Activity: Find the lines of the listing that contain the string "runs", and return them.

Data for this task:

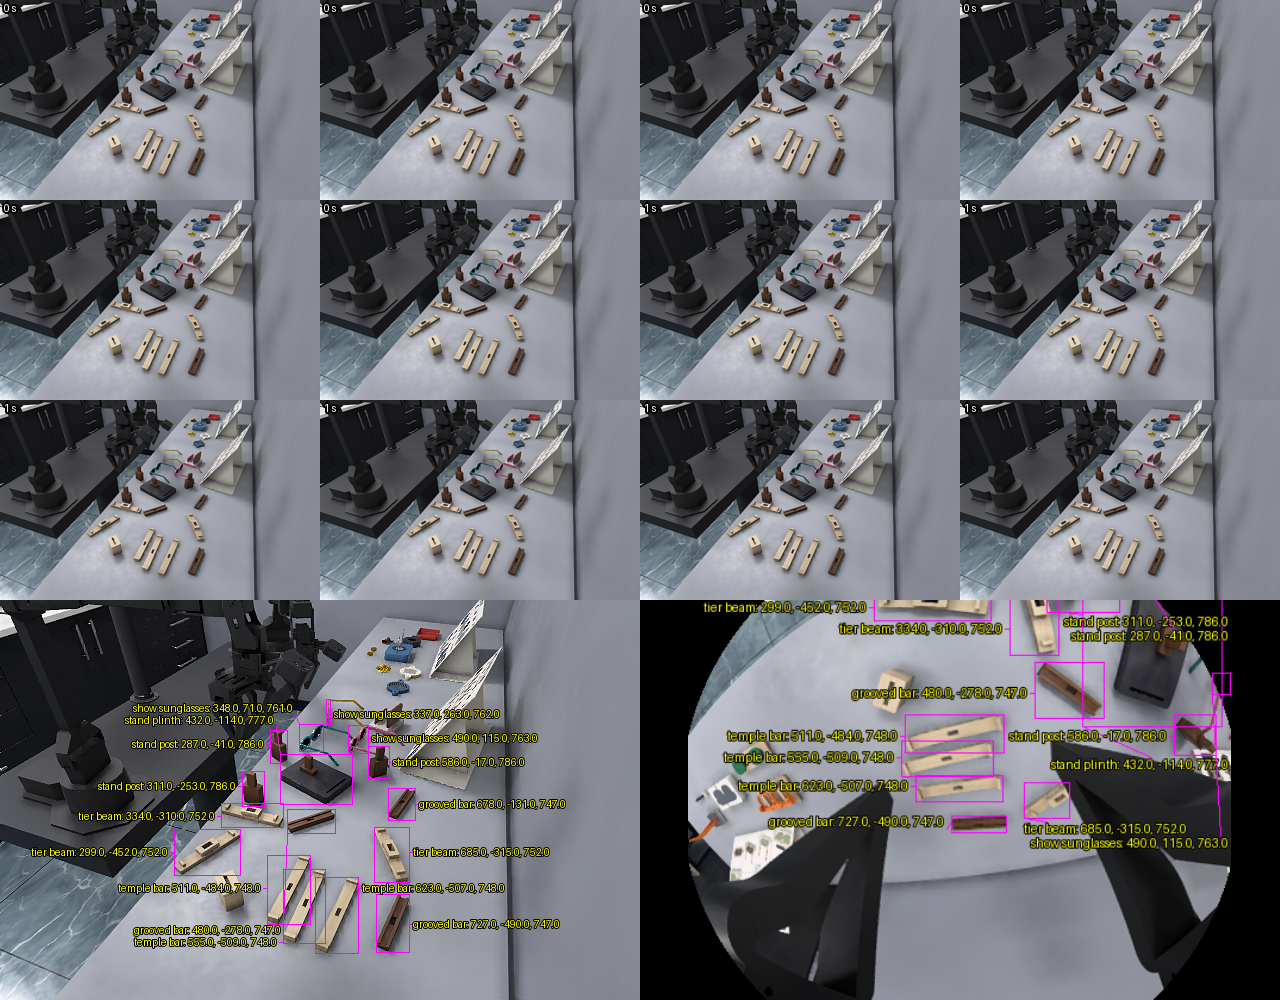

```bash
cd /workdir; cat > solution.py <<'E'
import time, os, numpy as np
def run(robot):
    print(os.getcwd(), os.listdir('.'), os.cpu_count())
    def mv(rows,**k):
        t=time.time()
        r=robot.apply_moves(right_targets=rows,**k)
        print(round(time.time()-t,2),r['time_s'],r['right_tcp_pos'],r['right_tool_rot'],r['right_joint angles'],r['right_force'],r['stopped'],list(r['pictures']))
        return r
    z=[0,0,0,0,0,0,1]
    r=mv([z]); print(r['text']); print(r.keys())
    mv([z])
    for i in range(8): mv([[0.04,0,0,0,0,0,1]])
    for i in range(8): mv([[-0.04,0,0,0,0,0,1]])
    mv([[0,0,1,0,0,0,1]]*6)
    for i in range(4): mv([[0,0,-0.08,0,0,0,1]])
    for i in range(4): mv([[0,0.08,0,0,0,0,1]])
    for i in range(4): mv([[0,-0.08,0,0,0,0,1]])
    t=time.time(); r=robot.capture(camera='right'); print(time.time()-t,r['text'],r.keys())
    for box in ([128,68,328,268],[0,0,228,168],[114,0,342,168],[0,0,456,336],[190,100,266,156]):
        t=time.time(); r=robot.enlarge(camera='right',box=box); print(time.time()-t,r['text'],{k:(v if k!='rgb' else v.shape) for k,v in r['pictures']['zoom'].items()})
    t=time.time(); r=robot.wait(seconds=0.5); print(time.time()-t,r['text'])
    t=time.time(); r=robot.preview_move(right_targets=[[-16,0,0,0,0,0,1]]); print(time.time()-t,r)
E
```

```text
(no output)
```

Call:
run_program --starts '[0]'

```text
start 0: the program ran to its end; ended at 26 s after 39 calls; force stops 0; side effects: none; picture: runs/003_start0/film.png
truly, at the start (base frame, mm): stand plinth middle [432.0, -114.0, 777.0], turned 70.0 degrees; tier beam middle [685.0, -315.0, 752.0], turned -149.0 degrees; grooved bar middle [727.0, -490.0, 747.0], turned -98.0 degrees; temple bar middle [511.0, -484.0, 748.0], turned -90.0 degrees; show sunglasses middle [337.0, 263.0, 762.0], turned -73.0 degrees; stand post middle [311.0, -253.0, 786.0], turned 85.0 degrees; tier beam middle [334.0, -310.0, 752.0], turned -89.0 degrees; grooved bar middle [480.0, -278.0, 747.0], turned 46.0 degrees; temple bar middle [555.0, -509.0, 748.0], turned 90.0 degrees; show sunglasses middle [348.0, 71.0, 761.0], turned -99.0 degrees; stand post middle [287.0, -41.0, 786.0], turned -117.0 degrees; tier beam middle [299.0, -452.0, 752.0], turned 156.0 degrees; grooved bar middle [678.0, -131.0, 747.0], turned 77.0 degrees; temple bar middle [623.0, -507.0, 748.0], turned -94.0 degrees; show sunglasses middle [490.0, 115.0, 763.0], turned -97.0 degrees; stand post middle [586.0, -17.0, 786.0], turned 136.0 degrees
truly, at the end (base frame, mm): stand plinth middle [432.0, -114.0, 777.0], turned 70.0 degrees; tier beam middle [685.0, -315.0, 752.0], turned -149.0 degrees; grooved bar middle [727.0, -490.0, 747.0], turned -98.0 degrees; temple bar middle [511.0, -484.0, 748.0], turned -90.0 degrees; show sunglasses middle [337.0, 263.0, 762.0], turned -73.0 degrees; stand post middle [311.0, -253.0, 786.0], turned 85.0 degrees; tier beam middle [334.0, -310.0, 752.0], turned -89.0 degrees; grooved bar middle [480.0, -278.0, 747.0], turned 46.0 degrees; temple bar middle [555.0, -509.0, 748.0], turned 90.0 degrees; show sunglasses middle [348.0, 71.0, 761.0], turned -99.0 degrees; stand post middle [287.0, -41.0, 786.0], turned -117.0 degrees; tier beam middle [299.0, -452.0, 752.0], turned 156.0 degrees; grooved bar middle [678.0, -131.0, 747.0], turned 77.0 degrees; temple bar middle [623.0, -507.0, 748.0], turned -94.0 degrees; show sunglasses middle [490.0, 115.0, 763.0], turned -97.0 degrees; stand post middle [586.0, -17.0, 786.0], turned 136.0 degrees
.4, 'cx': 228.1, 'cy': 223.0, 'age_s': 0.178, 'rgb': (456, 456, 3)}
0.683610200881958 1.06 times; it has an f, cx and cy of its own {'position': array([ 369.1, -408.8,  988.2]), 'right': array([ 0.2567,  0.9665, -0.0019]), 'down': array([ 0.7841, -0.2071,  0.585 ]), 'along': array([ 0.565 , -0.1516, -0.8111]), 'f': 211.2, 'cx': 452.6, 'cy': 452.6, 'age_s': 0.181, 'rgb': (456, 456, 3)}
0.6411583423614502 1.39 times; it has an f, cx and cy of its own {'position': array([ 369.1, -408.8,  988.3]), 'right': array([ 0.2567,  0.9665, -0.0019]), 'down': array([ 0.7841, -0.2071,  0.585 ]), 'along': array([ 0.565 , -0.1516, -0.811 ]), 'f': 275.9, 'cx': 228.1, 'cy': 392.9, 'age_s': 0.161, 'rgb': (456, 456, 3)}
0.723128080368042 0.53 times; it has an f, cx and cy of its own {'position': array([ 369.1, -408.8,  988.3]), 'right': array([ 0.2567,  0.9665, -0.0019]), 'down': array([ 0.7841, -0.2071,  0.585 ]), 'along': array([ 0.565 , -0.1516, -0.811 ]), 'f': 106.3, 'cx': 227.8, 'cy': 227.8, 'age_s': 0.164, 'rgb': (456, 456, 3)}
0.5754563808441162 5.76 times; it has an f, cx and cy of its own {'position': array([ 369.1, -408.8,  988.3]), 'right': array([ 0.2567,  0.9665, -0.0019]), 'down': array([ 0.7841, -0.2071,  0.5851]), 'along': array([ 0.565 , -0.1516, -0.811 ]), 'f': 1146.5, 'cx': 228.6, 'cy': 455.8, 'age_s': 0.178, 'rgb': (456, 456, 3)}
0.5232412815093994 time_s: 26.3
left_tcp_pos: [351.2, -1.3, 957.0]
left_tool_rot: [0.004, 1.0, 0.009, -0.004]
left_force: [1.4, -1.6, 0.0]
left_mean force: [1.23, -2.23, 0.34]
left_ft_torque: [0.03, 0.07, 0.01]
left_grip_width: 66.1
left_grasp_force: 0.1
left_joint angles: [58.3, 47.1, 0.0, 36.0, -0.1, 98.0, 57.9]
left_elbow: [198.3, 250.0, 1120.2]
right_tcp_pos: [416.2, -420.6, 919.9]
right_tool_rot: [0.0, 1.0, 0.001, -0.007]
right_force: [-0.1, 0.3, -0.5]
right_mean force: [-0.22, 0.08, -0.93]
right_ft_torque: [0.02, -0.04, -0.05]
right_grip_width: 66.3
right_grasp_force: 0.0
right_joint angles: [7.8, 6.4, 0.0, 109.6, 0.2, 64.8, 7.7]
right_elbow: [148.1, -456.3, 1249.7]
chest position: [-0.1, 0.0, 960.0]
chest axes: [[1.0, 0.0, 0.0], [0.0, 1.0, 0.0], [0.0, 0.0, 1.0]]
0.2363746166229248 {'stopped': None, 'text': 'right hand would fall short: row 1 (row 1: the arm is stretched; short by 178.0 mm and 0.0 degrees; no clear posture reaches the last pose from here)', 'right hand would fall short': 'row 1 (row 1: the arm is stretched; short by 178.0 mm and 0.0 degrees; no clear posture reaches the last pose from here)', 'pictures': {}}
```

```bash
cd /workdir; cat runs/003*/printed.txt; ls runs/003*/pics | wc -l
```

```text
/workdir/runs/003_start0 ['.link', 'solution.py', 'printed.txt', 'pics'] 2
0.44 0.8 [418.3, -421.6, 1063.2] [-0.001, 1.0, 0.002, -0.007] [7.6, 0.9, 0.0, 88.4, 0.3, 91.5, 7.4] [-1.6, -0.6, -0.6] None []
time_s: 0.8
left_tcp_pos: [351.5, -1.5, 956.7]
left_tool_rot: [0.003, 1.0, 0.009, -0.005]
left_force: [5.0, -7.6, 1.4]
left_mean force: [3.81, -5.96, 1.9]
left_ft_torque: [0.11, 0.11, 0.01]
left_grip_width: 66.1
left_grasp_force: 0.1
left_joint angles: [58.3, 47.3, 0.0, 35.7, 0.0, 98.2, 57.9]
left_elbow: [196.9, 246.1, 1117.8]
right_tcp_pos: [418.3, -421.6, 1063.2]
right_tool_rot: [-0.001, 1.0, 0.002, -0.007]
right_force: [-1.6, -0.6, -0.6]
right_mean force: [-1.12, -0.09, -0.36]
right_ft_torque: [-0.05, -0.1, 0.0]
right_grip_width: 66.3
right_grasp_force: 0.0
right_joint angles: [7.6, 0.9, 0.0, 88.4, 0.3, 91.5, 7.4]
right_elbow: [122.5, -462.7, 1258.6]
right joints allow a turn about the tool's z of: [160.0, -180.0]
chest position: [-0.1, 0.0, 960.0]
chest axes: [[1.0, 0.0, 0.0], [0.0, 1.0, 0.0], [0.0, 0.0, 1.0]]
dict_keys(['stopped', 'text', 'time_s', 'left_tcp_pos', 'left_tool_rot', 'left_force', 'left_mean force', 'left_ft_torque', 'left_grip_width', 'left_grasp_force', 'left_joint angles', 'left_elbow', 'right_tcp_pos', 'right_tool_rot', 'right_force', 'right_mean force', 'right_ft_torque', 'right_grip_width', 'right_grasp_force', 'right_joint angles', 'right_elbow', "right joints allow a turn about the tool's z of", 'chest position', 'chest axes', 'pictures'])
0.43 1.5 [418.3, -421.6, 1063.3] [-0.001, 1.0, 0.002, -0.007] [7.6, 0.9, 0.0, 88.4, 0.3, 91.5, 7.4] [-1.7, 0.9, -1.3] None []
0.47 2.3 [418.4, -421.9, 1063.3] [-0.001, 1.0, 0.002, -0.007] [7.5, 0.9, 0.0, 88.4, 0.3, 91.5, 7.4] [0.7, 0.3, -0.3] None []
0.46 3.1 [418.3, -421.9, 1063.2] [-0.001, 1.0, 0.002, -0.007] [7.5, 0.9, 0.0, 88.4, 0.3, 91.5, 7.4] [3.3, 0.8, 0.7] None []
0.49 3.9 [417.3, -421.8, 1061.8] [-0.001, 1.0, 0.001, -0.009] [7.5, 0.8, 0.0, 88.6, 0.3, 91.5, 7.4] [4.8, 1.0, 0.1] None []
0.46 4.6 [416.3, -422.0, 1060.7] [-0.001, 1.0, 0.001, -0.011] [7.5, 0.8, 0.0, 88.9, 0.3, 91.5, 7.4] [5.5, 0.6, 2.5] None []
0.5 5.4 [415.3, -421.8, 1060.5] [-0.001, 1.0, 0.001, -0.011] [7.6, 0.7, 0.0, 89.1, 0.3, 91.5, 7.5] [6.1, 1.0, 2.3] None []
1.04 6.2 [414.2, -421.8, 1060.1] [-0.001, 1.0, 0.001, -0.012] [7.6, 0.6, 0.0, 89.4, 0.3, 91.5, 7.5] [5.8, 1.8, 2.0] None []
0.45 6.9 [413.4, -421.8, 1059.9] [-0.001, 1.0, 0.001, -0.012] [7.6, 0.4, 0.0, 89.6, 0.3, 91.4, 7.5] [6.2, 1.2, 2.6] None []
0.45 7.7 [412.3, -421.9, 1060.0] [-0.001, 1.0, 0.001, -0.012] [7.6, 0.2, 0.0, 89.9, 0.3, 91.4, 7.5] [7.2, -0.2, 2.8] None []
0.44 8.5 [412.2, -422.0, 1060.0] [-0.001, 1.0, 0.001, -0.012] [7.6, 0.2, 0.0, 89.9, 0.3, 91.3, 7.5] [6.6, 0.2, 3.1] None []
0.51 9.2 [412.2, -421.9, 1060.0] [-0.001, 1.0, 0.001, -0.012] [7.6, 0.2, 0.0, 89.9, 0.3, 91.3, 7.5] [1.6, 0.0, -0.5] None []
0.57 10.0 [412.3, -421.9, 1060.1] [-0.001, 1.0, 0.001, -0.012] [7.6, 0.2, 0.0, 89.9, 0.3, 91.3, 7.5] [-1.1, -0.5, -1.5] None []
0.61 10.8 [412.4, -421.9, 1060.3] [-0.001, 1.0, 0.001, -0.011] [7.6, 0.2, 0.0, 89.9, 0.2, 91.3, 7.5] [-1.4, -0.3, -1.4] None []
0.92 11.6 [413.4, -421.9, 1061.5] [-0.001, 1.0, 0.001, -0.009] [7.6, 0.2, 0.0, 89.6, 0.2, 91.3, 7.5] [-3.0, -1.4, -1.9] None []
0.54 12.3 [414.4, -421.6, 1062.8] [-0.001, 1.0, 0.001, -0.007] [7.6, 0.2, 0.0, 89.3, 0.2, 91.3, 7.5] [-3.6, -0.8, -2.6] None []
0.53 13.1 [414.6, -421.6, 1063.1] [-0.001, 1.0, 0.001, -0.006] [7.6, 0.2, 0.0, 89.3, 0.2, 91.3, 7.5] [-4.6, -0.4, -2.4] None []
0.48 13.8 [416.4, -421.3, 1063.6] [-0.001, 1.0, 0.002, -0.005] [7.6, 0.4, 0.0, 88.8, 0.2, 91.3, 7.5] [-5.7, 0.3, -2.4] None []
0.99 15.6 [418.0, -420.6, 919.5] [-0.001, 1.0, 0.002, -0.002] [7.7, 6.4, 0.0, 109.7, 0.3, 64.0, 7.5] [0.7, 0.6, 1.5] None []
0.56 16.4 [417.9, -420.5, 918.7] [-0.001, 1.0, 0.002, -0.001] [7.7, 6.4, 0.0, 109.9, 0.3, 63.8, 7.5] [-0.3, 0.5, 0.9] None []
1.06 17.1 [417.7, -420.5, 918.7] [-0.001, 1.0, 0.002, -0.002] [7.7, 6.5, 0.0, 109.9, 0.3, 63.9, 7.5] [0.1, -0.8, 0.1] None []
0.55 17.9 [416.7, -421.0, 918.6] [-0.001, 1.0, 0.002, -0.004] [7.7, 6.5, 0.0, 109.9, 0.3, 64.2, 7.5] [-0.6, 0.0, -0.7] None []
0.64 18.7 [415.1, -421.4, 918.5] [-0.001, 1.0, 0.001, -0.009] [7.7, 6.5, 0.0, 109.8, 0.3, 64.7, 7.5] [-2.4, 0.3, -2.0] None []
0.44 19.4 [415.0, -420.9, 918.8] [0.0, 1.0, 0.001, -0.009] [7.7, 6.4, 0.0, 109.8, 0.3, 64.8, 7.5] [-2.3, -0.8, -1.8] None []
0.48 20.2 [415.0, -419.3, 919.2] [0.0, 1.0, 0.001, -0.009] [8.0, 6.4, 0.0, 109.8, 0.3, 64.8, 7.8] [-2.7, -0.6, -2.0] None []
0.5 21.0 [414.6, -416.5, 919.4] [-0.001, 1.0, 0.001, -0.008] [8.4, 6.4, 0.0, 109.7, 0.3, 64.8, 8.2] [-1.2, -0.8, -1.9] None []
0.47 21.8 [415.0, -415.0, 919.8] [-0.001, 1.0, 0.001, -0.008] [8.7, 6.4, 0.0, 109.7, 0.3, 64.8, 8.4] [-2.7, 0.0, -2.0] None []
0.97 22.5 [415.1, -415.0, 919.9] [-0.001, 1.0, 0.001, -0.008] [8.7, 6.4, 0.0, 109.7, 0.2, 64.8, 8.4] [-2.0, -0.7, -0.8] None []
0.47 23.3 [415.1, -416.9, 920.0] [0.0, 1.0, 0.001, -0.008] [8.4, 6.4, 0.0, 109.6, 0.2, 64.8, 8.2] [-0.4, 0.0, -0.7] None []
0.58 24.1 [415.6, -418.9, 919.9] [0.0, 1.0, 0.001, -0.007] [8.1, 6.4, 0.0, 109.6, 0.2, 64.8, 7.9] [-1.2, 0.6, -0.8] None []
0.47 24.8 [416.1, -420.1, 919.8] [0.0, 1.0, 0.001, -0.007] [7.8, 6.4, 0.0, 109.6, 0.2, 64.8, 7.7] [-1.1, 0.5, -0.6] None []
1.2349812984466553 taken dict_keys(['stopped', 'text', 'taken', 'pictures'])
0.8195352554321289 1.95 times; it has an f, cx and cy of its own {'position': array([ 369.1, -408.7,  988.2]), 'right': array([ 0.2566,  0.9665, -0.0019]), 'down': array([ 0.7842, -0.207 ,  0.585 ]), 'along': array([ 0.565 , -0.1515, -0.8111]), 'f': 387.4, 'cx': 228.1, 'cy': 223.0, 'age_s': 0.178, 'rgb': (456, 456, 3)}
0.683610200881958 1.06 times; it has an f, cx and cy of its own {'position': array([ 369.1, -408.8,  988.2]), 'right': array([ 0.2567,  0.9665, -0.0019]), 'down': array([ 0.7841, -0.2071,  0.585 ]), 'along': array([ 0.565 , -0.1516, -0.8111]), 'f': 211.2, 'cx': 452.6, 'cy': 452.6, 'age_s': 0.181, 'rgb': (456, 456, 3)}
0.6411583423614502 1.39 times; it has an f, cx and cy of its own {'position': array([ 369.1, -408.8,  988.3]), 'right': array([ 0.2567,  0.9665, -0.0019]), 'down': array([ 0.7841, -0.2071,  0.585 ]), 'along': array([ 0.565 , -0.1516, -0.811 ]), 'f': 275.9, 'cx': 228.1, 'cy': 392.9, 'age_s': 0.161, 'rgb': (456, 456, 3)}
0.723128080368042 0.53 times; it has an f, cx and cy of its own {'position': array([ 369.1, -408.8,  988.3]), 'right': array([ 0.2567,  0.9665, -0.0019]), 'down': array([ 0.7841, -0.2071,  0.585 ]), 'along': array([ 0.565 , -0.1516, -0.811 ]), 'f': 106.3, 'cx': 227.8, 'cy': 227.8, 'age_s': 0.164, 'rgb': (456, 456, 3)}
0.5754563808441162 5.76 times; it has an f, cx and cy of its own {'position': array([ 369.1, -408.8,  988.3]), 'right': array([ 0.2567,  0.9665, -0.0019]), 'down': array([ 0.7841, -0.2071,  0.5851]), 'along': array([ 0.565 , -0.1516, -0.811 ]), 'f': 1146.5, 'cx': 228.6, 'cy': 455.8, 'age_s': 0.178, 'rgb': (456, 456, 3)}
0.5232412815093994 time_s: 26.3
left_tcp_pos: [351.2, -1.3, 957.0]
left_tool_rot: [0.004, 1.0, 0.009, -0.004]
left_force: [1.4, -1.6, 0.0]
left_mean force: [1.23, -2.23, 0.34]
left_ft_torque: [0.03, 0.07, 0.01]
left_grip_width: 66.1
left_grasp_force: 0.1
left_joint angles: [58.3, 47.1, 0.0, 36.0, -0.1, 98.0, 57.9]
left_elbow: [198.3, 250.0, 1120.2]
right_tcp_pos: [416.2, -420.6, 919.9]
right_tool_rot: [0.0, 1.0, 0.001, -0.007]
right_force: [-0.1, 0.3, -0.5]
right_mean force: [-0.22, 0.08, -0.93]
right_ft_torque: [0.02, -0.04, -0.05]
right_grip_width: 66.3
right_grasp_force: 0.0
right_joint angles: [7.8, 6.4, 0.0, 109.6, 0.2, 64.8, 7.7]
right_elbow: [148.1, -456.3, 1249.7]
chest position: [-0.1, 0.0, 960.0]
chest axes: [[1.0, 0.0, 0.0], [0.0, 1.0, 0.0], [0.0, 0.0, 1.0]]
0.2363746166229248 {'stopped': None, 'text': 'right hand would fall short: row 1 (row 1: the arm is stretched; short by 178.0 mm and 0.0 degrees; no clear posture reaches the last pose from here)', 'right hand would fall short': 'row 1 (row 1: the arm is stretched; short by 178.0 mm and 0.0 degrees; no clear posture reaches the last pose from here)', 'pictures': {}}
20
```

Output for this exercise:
start 0: the program ran to its end; ended at 26 s after 39 calls; force stops 0; side effects: none; picture: runs/003_start0/film.png
cd /workdir; cat runs/003*/printed.txt; ls runs/003*/pics | wc -l
/workdir/runs/003_start0 ['.link', 'solution.py', 'printed.txt', 'pics'] 2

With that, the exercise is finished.